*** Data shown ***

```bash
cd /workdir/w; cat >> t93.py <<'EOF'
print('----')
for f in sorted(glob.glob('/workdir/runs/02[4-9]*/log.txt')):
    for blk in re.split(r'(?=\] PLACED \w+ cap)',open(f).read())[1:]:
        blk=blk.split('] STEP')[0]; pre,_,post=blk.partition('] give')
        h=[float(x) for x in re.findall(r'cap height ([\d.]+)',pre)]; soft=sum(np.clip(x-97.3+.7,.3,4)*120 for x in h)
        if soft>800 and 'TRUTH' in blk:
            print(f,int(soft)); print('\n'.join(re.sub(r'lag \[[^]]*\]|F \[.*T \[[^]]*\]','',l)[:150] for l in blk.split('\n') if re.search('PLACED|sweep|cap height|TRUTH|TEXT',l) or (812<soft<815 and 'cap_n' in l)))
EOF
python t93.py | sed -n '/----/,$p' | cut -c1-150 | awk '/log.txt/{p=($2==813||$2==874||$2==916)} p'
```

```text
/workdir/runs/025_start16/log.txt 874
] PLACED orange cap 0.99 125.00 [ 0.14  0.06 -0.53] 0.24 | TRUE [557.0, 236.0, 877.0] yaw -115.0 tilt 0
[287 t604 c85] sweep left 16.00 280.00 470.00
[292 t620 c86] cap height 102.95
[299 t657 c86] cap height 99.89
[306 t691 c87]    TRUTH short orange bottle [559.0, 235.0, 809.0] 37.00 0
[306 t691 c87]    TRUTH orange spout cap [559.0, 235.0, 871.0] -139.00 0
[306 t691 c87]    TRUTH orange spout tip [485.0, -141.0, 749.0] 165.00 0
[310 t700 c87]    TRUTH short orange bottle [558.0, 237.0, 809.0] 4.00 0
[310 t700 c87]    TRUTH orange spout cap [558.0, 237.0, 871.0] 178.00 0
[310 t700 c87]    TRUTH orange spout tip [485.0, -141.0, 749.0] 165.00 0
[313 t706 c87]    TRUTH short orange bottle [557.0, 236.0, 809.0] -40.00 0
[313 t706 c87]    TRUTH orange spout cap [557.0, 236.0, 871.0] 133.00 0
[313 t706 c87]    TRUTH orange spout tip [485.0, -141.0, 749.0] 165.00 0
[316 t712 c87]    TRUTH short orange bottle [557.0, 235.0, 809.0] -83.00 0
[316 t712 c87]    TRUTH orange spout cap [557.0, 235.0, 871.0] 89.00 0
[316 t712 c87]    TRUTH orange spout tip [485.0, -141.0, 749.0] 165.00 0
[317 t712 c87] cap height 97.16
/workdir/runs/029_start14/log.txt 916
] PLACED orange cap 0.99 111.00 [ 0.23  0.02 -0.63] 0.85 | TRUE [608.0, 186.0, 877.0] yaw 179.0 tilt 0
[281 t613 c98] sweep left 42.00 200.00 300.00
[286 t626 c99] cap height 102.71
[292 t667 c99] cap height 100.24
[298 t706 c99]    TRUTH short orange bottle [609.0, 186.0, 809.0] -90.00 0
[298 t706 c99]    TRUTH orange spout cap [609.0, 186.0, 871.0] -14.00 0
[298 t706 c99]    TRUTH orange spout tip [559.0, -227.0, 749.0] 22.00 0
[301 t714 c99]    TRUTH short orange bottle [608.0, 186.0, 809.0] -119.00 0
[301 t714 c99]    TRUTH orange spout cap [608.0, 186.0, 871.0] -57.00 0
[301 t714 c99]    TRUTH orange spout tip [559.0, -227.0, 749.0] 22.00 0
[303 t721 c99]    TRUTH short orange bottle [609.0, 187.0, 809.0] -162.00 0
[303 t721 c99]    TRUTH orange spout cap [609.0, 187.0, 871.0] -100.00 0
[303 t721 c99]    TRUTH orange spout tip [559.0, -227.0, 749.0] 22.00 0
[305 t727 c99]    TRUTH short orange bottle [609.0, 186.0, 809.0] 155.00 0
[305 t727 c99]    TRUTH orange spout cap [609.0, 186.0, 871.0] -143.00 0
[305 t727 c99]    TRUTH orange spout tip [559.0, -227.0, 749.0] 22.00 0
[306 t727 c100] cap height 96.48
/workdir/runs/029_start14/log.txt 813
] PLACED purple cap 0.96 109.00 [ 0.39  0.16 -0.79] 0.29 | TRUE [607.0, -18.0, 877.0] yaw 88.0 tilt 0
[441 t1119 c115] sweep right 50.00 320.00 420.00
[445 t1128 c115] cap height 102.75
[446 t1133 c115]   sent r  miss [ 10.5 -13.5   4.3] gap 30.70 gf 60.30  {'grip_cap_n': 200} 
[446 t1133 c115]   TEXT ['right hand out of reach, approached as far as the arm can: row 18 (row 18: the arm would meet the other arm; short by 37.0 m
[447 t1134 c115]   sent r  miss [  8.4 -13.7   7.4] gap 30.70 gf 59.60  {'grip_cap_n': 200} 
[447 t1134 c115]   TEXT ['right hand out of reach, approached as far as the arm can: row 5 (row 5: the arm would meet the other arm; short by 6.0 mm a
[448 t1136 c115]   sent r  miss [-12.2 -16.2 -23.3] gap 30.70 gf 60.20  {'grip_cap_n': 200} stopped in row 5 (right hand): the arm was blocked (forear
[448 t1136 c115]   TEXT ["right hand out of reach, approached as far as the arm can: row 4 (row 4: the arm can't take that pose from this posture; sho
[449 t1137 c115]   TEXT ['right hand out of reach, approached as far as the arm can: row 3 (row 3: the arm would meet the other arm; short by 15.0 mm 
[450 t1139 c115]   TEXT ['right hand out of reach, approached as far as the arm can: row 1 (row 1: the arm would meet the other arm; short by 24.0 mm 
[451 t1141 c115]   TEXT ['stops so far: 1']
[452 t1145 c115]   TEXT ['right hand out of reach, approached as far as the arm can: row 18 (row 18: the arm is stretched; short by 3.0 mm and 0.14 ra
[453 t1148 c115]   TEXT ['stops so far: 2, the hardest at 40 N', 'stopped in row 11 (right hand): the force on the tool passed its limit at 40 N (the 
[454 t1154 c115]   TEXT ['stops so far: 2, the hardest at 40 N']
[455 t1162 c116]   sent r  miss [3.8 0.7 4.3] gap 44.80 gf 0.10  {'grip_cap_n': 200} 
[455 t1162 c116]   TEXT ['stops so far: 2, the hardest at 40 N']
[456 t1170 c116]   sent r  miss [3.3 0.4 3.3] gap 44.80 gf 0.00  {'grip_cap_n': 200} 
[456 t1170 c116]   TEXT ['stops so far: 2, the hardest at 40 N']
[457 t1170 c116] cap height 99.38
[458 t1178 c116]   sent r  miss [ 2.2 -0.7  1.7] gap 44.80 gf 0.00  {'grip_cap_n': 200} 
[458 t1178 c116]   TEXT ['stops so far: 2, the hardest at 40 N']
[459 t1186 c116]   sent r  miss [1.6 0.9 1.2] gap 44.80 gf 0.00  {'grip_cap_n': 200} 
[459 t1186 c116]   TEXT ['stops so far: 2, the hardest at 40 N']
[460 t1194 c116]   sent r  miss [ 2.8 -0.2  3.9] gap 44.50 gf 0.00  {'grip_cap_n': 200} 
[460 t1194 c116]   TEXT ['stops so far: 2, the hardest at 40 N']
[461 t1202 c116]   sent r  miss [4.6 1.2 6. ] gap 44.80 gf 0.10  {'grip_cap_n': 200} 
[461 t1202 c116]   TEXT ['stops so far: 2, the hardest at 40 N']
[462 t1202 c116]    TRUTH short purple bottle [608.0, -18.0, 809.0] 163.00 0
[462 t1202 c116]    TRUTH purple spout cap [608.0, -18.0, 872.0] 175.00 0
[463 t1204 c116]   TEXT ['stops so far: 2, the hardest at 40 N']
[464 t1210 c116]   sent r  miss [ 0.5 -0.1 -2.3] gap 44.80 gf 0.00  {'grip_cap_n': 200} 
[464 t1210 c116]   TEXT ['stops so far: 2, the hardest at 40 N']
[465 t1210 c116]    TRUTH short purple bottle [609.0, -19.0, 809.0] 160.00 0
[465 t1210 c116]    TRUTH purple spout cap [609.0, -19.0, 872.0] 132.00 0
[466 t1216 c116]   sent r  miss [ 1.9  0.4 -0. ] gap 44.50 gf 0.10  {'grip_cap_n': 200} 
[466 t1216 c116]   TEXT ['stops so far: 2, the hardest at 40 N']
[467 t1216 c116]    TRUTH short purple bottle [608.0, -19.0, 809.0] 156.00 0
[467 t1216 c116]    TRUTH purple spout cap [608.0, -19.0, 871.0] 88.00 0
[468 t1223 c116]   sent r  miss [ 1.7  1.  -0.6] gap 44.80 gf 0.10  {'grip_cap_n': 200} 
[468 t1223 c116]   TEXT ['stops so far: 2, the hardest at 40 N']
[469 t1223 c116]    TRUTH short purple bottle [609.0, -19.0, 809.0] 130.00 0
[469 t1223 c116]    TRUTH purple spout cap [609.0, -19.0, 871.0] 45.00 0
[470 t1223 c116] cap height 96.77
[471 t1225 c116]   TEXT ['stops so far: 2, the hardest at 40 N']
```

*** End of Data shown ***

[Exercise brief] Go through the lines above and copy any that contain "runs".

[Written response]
for f in sorted(glob.glob('/workdir/runs/02[4-9]*/log.txt')):
/workdir/runs/025_start16/log.txt 874
/workdir/runs/029_start14/log.txt 916
/workdir/runs/029_start14/log.txt 813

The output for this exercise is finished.